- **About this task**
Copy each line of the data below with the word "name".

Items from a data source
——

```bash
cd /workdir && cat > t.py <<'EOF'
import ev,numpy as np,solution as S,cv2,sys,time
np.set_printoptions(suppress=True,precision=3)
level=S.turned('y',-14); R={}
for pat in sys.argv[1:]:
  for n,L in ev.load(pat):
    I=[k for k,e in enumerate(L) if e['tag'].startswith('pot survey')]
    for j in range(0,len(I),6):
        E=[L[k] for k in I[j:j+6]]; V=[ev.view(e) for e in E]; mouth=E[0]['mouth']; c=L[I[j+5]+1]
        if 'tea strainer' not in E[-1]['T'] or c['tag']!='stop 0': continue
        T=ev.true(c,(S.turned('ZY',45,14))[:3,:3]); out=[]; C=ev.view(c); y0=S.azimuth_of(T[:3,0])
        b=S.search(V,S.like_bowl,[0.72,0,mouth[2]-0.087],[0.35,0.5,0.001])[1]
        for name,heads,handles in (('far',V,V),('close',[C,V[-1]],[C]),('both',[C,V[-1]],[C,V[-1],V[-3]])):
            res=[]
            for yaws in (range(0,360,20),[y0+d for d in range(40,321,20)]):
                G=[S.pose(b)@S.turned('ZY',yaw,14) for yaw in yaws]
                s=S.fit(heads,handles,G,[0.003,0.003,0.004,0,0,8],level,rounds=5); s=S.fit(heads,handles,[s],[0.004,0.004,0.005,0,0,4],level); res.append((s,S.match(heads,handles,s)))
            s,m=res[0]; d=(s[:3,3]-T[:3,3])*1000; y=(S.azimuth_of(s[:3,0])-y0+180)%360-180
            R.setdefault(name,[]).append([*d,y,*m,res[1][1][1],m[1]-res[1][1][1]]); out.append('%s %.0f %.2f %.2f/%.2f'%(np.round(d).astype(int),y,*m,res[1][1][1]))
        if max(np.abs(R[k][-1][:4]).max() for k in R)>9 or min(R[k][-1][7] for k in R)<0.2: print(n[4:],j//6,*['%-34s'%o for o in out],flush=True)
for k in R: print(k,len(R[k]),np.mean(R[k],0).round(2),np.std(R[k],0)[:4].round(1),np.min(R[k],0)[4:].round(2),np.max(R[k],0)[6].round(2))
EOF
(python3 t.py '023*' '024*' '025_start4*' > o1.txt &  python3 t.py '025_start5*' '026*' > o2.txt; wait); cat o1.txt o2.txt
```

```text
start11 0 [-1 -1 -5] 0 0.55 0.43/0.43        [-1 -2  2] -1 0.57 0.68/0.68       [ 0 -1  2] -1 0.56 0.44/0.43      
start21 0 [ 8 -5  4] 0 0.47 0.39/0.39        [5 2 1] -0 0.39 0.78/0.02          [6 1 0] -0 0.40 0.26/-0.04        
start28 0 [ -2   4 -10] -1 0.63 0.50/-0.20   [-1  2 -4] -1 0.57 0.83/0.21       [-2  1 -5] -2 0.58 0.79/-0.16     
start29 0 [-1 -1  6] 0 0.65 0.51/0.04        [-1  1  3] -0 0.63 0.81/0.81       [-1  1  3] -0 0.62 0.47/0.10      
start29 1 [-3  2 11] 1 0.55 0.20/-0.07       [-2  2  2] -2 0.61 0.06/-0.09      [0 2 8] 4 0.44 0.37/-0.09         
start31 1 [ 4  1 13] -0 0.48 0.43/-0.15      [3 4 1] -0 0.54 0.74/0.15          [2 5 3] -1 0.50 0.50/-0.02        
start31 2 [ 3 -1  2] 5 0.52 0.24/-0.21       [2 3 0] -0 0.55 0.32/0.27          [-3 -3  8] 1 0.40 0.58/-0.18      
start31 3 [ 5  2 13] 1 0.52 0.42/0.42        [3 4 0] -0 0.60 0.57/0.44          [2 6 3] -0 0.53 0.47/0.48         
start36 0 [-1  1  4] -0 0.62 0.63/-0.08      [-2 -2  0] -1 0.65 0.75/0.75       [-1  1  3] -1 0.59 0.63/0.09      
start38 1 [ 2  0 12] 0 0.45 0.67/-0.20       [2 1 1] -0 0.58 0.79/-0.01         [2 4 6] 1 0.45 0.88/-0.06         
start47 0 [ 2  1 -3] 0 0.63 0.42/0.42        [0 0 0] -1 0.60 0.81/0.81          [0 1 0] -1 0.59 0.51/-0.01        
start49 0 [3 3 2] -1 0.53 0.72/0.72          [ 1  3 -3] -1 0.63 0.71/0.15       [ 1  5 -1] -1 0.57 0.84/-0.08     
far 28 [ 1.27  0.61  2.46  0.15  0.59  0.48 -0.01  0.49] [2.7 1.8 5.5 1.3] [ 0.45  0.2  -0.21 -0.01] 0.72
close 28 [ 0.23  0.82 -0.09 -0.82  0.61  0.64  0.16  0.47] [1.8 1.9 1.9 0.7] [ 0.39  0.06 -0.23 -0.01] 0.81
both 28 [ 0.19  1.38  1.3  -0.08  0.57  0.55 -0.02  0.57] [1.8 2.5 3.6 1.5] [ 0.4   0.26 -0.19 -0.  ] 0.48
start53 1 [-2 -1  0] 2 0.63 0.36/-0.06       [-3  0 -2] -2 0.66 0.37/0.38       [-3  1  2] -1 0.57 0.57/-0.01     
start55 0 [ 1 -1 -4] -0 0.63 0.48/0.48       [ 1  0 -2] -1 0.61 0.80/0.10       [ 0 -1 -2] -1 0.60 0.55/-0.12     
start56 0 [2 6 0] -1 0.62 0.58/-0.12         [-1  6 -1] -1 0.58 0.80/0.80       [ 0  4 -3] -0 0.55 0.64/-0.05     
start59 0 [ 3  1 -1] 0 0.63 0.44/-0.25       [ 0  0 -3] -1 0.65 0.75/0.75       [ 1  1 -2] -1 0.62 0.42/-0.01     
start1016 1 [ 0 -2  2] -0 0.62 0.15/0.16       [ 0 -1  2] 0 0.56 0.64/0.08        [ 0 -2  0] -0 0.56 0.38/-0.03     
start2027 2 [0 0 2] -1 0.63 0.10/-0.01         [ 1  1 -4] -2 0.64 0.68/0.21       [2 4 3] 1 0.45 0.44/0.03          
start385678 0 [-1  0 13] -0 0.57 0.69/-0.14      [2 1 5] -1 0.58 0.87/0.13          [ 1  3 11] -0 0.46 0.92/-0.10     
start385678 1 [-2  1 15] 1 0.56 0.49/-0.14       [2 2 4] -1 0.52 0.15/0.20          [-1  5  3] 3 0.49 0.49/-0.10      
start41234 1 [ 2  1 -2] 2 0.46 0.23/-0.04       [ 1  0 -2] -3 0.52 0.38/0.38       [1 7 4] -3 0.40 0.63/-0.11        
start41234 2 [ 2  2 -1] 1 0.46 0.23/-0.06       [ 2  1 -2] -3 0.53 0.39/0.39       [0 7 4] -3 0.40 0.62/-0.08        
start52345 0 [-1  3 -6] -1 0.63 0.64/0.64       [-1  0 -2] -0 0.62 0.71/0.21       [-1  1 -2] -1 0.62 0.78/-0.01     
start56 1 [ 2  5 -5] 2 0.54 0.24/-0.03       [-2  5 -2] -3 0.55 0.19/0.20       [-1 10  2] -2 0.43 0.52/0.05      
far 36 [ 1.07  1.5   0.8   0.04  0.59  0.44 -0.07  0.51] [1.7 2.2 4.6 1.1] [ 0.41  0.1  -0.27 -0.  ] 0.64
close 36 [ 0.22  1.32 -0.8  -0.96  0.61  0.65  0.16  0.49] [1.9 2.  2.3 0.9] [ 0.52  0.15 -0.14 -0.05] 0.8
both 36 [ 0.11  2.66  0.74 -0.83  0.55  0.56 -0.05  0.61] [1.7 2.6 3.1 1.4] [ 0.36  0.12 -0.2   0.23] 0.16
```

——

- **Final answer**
        for name,heads,handles in (('far',V,V),('close',[C,V[-1]],[C]),('both',[C,V[-1]],[C,V[-1],V[-3]])):
            R.setdefault(name,[]).append([*d,y,*m,res[1][1][1],m[1]-res[1][1][1]]); out.append('%s %.0f %.2f %.2f/%.2f'%(np.round(d).astype(int),y,*m,res[1][1][1]))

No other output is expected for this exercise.